MRV isn't accurate anyway. I wouldn't base my decision on that alone.

early on ms and not that bad i would definitely wait. in the meantime you mentioned something pinched in the cranial. have you checked out dr. flanagan's or dr. diana's?

codefellow wrote:Have you been tested?


Our plan is, when we are ready, she gets tested ONLY.

We will wait for the test results and THEN decide what to do next.
Every day, the IR's treat yet another brave pioneer and they learn a little more, refine the technique a little better. Some may even find new ways to reduce the rates of restenosis without stents.

FWIW, I agree with those who think you should wait.
But if possible, keep the appointment and only get tested for now.
Just stick your toe in the water before you dive in with your whole body!

Codefellow....
Your post pretty much sums up how I'm feeling at this point in time. I have felt from the beginning that I will undoubtedly have an issue in my veins & was not even inclined to get tested (DU). I have had to pass up a few opportunities to be tested/treated by Dr. Sclafani b/c of my husband's overseas work schedule & my wish that he be able to come with me. Truthfully, I was a little bothered by testing & treatment following the day after - way too fast for me. I finally decided that I would go to Barrie, ON to have the DU, and then as you say 'decide what to do next'. So, I've just 'dipped my toe'.... Had my DU done by Angie last week in Barrie, ON. The results have not arrived in my mailbox yet. I reside in Canada, so the bonus... if/when I 'dive in', I will hopefully have a place to go for follow-up here in Canada after becoming a patient at this center...???? It feels like baby-steps somedays and other days, I feel that I'm best to wait.... so much is happening & changing. Restenosis &/or clots scare the crap out of me. I certainly teeter back & forth about how I should approach this & my very wise spouse keeps telling me that only I can make this choice for myself. He has listened to HOURS of me yammering on about CCSVI & if he has an opinion of what my choice should be.... he has never voiced it one way or another. I know I will have his support no matter how I proceed - just wish I had a crystal ball and I'm certainly grateful that my condition is such that I can take the time that I feel that I need to take.
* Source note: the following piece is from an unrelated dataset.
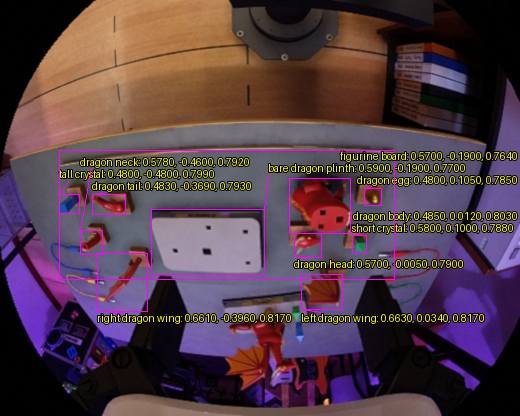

It is certainly not an easy choice & none of us wants to live with any regrets, would-haves or should-haves.....

brianm wrote:Im gonna wait a little longer i think, my MRV was from the head up and showed 1 cranial vein pinched. that was enough evidence for him to proceed. Just a tough situation, dont want to wait till its to late.

Relying upon the images of an MRV is unreliable.
treating an intracranial vein is not likely to be the solution.

My opinion is different to the replies you've had so far - I'd say I would have gone for it right at the beginning of my ms journey if this was 8 years ago! Its a very personal decision and you should do exactly what you decide to do! None of us know exactly the right thing to do! X

I regret having it done. First time was June 2010. Got great improvements that were short lived. Tried 3 more times. And with the last 2 the doctors were unable to get in because my veins are now scarred and are blocked 100%. Wait. It is not worth the chance of becoming more disabled.